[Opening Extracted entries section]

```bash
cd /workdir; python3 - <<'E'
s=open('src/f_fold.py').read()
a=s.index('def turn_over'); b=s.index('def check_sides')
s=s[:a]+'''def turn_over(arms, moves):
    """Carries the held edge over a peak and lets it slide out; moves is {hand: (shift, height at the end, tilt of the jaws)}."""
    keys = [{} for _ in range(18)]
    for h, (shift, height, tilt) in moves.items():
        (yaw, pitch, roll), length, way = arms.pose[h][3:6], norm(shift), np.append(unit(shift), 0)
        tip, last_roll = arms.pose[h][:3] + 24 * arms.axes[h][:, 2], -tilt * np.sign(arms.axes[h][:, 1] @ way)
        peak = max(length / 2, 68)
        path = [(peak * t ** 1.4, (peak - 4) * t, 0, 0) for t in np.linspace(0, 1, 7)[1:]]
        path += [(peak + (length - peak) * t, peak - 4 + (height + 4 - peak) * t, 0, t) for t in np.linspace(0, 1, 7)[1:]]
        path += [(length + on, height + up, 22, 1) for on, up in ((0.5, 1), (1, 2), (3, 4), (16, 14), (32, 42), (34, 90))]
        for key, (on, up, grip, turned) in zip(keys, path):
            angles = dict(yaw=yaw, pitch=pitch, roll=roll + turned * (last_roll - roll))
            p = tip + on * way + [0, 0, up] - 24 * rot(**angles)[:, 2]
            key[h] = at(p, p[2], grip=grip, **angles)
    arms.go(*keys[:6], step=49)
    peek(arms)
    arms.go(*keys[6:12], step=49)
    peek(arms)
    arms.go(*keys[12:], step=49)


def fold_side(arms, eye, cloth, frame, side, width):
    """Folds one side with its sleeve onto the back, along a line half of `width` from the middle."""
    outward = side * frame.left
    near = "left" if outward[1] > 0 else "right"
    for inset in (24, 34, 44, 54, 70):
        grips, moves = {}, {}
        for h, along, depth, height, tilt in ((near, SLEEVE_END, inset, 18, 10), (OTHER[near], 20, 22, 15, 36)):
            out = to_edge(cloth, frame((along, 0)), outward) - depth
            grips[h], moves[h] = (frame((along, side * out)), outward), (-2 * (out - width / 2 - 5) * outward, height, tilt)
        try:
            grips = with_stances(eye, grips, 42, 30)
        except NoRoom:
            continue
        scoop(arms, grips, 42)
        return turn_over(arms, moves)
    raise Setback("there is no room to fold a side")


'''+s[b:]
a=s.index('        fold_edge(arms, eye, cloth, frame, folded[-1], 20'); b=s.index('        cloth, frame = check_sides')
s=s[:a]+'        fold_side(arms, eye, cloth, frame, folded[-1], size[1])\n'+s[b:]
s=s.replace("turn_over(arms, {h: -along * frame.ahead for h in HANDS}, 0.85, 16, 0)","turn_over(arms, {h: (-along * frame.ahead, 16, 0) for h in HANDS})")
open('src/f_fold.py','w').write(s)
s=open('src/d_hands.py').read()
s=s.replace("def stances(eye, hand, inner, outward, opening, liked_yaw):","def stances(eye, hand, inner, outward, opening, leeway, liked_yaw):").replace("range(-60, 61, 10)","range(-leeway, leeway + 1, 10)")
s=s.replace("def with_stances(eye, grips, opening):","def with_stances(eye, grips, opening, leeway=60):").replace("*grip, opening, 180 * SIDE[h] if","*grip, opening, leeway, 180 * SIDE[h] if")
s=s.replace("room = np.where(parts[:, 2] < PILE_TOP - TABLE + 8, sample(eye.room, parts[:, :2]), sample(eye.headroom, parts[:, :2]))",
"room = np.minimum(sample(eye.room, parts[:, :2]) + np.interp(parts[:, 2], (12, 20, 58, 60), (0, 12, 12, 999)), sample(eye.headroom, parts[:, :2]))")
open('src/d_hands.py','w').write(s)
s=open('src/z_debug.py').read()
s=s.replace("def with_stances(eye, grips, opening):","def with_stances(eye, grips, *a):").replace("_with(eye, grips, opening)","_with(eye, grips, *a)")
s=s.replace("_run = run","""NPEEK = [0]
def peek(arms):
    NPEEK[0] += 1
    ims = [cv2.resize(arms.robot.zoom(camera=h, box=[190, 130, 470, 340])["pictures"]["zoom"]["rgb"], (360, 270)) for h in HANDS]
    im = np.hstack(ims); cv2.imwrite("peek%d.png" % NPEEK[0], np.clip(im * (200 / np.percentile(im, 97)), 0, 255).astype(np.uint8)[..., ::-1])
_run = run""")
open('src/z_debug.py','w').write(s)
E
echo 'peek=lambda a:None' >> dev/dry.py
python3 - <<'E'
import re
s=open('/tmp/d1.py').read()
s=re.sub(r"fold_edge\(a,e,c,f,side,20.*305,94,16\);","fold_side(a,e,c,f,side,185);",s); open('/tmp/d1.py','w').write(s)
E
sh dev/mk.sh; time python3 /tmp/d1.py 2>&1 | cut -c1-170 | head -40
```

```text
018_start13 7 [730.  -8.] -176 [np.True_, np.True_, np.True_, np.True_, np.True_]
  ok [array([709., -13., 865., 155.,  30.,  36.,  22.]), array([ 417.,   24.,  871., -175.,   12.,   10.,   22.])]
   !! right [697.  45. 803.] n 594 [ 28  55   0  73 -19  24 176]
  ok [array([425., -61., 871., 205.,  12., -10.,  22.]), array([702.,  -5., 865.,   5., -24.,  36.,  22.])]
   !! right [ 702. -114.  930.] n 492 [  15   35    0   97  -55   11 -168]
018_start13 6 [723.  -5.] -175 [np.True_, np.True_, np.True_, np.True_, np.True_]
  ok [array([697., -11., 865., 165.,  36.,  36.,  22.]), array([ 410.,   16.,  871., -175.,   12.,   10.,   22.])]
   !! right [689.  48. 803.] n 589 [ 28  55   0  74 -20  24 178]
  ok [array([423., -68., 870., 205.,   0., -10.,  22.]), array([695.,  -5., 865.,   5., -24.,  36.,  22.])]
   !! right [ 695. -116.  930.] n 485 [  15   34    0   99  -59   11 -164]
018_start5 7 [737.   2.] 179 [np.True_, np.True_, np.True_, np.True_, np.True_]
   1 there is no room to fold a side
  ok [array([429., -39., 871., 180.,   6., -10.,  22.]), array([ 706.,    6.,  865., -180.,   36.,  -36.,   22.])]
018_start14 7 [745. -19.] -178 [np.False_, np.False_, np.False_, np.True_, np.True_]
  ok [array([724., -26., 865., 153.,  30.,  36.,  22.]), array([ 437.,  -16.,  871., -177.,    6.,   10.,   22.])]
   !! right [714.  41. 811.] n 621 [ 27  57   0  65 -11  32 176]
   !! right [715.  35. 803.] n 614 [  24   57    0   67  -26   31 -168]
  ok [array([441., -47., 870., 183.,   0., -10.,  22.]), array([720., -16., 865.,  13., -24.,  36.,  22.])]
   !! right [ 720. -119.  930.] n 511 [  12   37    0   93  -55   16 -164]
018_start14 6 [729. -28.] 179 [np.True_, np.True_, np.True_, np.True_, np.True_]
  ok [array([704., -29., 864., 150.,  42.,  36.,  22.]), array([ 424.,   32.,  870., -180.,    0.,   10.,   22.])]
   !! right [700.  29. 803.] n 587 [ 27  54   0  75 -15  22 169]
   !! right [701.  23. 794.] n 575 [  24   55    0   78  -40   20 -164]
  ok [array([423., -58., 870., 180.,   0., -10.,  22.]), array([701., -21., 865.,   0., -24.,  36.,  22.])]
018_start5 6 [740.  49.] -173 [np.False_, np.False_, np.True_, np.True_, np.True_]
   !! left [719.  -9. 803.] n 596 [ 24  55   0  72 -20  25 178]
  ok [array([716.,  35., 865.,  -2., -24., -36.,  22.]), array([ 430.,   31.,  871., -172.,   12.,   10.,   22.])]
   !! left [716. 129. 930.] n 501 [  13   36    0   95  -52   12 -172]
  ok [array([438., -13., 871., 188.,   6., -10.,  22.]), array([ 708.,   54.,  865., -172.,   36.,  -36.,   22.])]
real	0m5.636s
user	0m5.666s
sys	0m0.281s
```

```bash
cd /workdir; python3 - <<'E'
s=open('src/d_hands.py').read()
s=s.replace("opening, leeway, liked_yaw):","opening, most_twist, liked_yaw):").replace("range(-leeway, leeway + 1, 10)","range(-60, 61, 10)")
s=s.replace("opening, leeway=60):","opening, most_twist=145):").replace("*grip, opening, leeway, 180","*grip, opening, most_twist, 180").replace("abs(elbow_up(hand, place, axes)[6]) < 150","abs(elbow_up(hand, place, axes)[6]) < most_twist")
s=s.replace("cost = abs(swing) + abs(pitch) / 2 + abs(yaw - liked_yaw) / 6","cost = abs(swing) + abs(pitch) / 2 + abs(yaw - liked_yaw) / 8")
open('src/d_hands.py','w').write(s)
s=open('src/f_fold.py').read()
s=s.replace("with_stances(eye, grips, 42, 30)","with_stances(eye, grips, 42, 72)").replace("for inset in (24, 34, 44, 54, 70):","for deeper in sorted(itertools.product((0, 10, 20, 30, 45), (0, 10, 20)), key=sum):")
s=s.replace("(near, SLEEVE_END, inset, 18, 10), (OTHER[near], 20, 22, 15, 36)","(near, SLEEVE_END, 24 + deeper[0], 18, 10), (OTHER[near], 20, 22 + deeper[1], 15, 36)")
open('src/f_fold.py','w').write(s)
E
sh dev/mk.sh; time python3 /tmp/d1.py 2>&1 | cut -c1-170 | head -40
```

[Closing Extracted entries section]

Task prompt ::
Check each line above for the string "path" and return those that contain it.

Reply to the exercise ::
        path = [(peak * t ** 1.4, (peak - 4) * t, 0, 0) for t in np.linspace(0, 1, 7)[1:]]
        path += [(peak + (length - peak) * t, peak - 4 + (height + 4 - peak) * t, 0, t) for t in np.linspace(0, 1, 7)[1:]]
        path += [(length + on, height + up, 22, 1) for on, up in ((0.5, 1), (1, 2), (3, 4), (16, 14), (32, 42), (34, 90))]
        for key, (on, up, grip, turned) in zip(keys, path):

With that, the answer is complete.